Verification of the left ventricular ejection fraction from gated myocardial perfusion studies (GSPECT)

Abstract

Introduction: The perfusion study (which may be obtained using SPECT or GSPECT technology within six hours of administration of the radionuclide Tc-99m-MIBI) reflects the regional blood supply to the left ventricular [LV] myocardium at the time of radionuclide administration (i.e. at rest, at peak exercise, or at peak vasodilatation), while the values of EF, EDV, and ESV measured using GSPECT are parameters of LV contractility at the time of image acquisition (i.e. at rest or in a nearresting state following exercise or vasodilatation). Planar radionuclide ventriculography [RNV] is, however, considered to be the most accurate method for calculating LVEF.

Aims: The main goal of the study was to compare the values of EF obtained by the most frequently used method, GSPECTQGS, and the reference method, RNV - taking into consideration various clinical scenarios (presence or absence of LV dilatation) and various conditions under which GSPECT was recorded (at rest, post-exercise, or post-dipyridamole).
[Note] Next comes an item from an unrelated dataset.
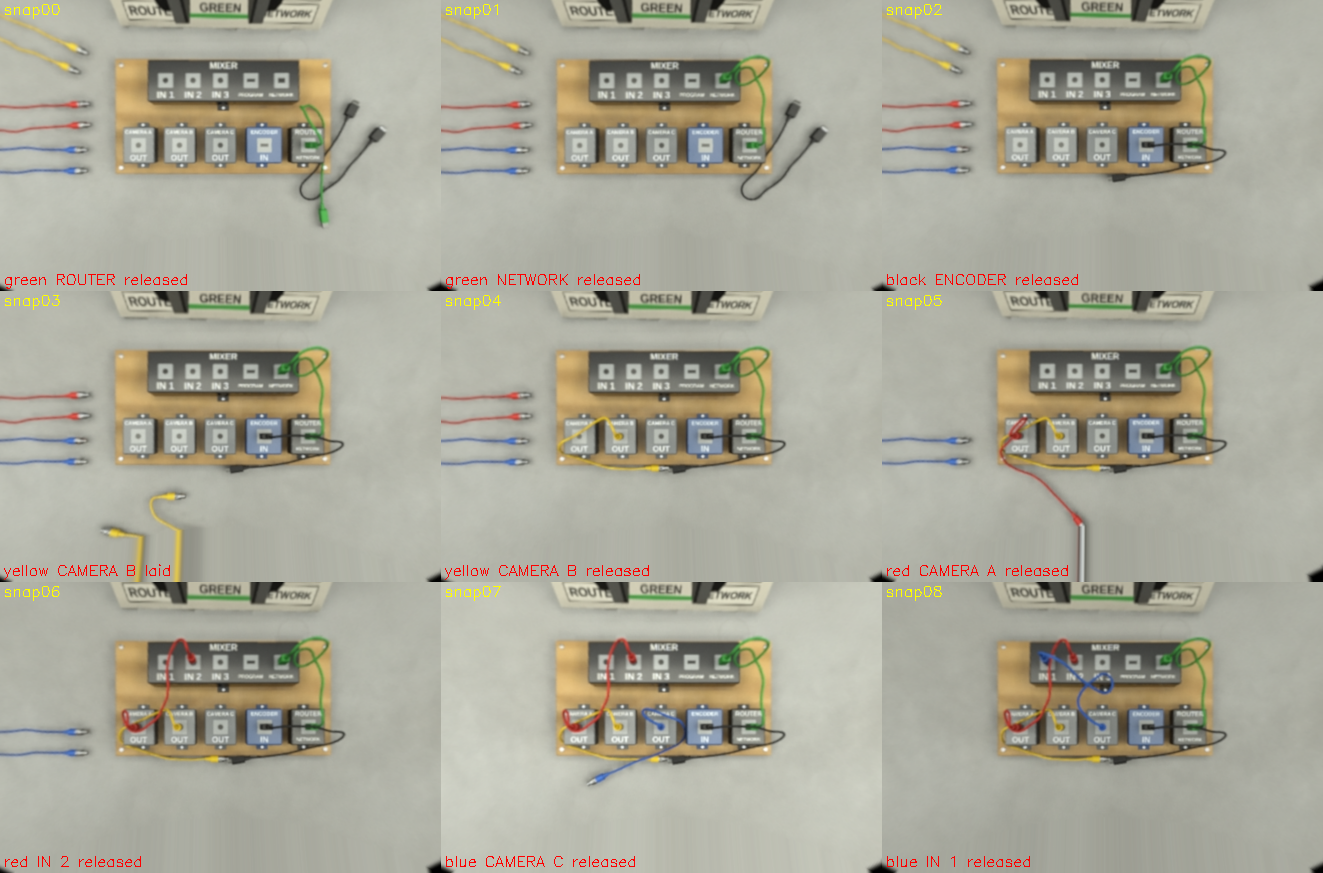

Methods: Two hundred patients (145 males) aged 58+/-11 (18-80) with previously confirmed (n=166, of whom 108 had a history of myocardial infarction) or suspected (n=34) coronary artery disease were included in the study. Ranges of normal values for EF, EDV, and ESV were established based on a group of 26 'normal' subjects. LV dilatation was defined as an EDV >127 ml (at rest, measured by QGS) - this was present in 88 patients. Myocardial perfusion studies were obtained using GSPECT following administration of Tc-99m-MIBI at rest (all patients), as well as one hour after treadmill exercise (138 patients) or dipyridamole administration (48 patients). The resting RNV was conducted within three weeks of the GSPECT exam. The EF values obtained by QGS and RNV were compared for patients with and without LV dilatation. EF, EDV, and ESV values obtained by QGS were compared for resting patients, post-exercise, and post-dipyridamole.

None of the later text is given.